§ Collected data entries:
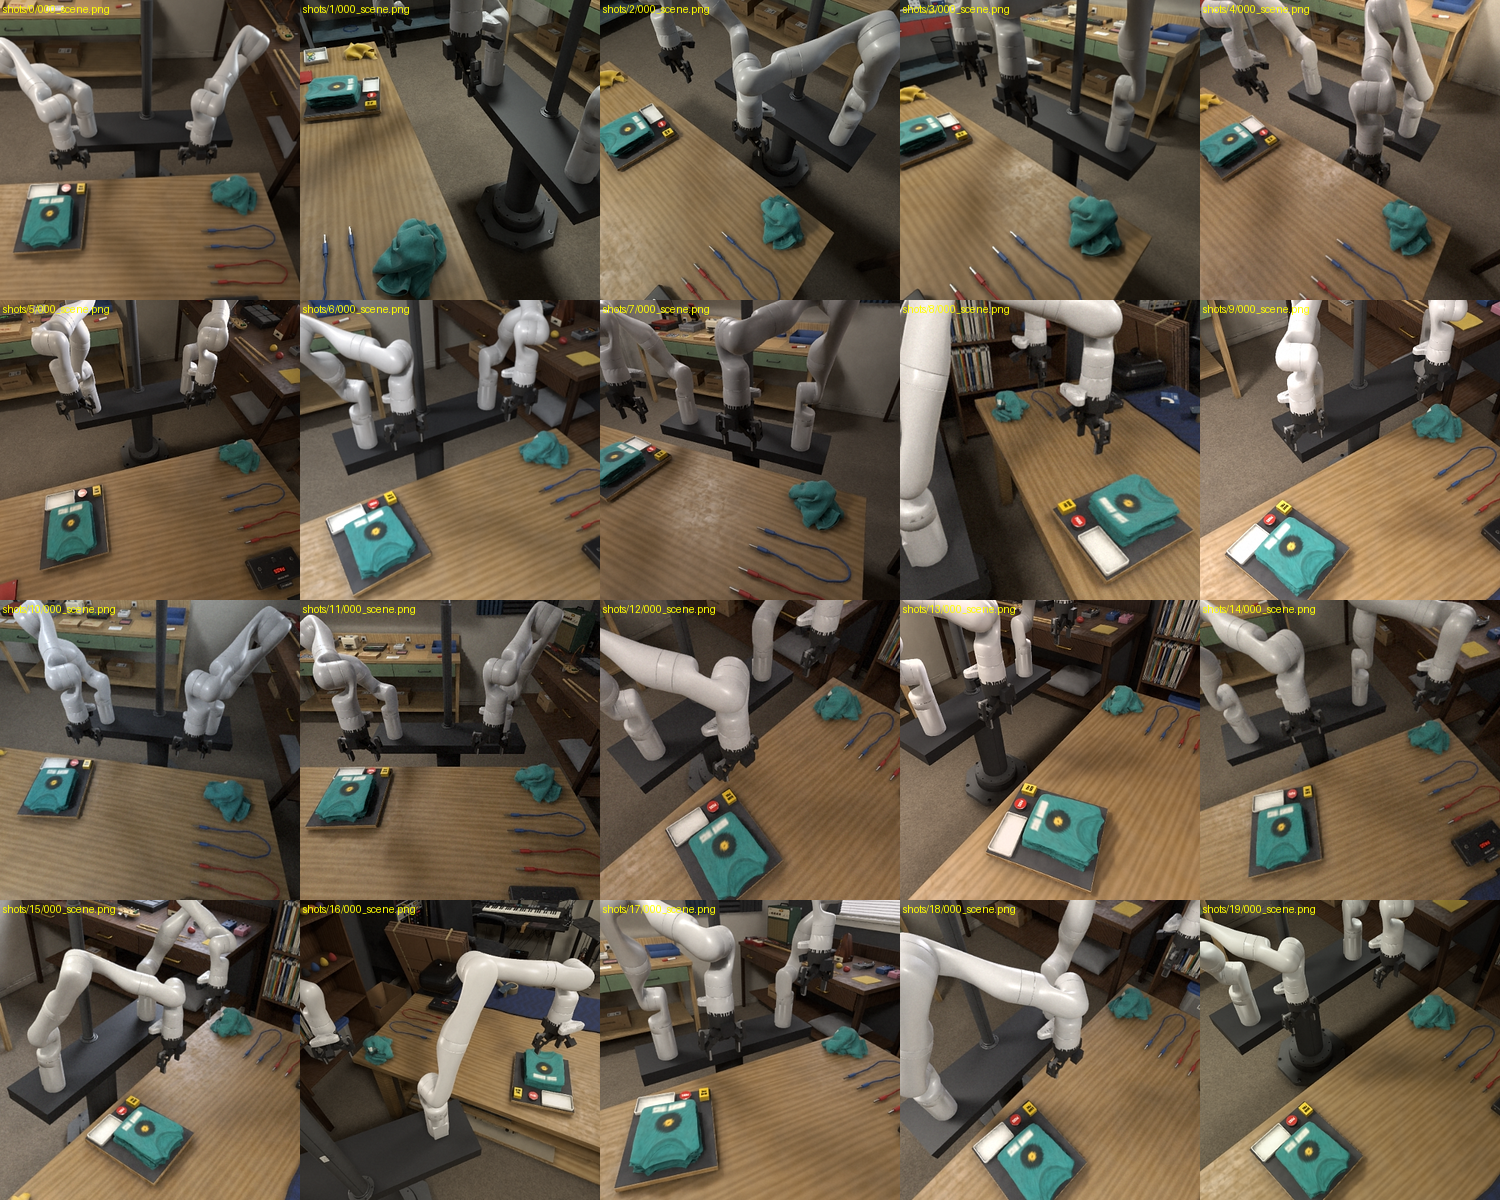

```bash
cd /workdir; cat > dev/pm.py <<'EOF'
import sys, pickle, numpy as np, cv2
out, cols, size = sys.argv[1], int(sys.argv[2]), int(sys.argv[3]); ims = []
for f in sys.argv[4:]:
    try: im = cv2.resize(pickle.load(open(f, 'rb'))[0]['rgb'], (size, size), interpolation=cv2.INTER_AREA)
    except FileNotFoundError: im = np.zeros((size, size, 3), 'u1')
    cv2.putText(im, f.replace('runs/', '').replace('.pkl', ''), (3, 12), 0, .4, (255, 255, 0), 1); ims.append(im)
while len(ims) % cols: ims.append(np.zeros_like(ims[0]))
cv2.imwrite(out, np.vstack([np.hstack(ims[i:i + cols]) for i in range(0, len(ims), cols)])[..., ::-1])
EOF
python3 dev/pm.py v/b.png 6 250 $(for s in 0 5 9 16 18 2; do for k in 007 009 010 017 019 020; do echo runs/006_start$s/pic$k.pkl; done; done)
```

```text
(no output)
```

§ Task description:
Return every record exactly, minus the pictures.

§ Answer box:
```bash
cd /workdir; cat > dev/pm.py <<'EOF'
import sys, pickle, numpy as np, cv2
out, cols, size = sys.argv[1], int(sys.argv[2]), int(sys.argv[3]); ims = []
for f in sys.argv[4:]:
    try: im = cv2.resize(pickle.load(open(f, 'rb'))[0]['rgb'], (size, size), interpolation=cv2.INTER_AREA)
    except FileNotFoundError: im = np.zeros((size, size, 3), 'u1')
    cv2.putText(im, f.replace('runs/', '').replace('.pkl', ''), (3, 12), 0, .4, (255, 255, 0), 1); ims.append(im)
while len(ims) % cols: ims.append(np.zeros_like(ims[0]))
cv2.imwrite(out, np.vstack([np.hstack(ims[i:i + cols]) for i in range(0, len(ims), cols)])[..., ::-1])
EOF
python3 dev/pm.py v/b.png 6 250 $(for s in 0 5 9 16 18 2; do for k in 007 009 010 017 019 020; do echo runs/006_start$s/pic$k.pkl; done; done)
```

```text
(no output)
```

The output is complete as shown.